How we cite our quotes: (Chapter.Paragraph)
Quote #7
I watched Old Mrs. Hempstock reel the thing in, and I was still unable, somehow, to entirely make sense of what I was seeing. It was a hole with nothing around it, over two feet long, thinner than an earthworm, like the shed skin of a translucent snake. (9.113)
We guess that pulling the portal out of his foot had to be at least marginally better than when he pulled the Ursula Monkton-worm out? No?
Quote #8
Moonlight spilled onto the stairs, brighter than our candle flames. I glanced up through the window and I saw the full moon. The cloudless sky was splashed with stars beyond all counting. "That's the moon," I said.
"Gran likes it like that," said Lettie Hempstock.
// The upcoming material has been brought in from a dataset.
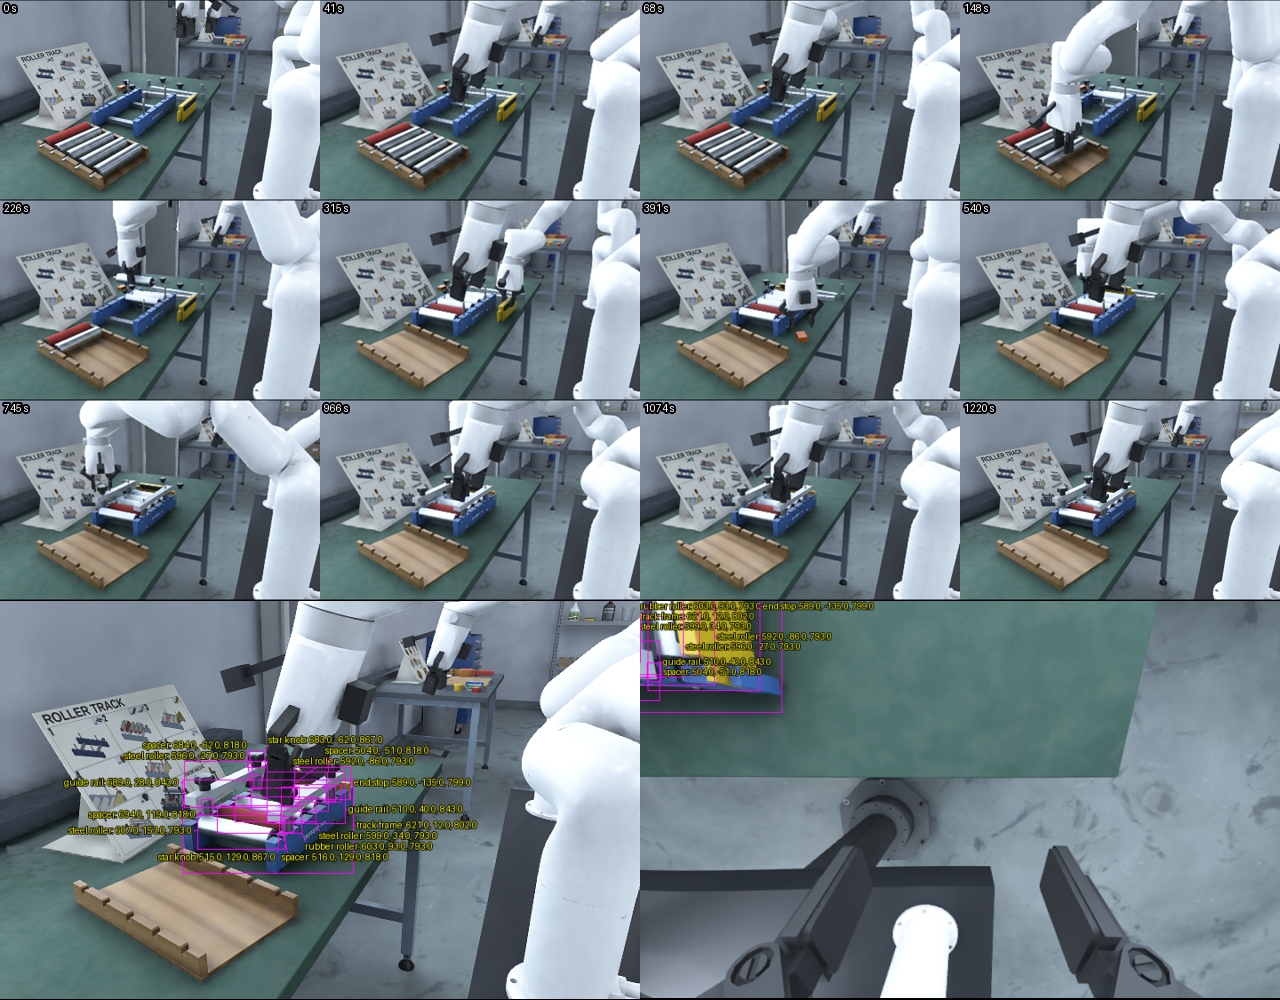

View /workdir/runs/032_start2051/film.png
"But it was a crescent moon yesterday. And now it's full. And it was raining. It is raining. But now it's not."
"Gran always likes the full moon to shine on this side of the house. She says it's restful, and it reminds her of when she was a girl," says Lettie. "And it means you don't trip on the stairs." (9.136)
Gran is nothing if not practical. Why turn on a light if you can have a hallway lit by the full moon every night?
Quote #9
"We don't do spells," she said. She sounded a little disappointed to admit it. "We'll do recipes sometimes. But no spells or cantrips. Gran doesn't hold with none of that. She says it's common." (10.62)
So this answers one question… sort of. But spells and cantrips tend to be in the domain of witches, and the Hempstocks are supposedly above all that. So maybe they're not witches. Thank the Flying Spaghetti Monster that they cleared that up.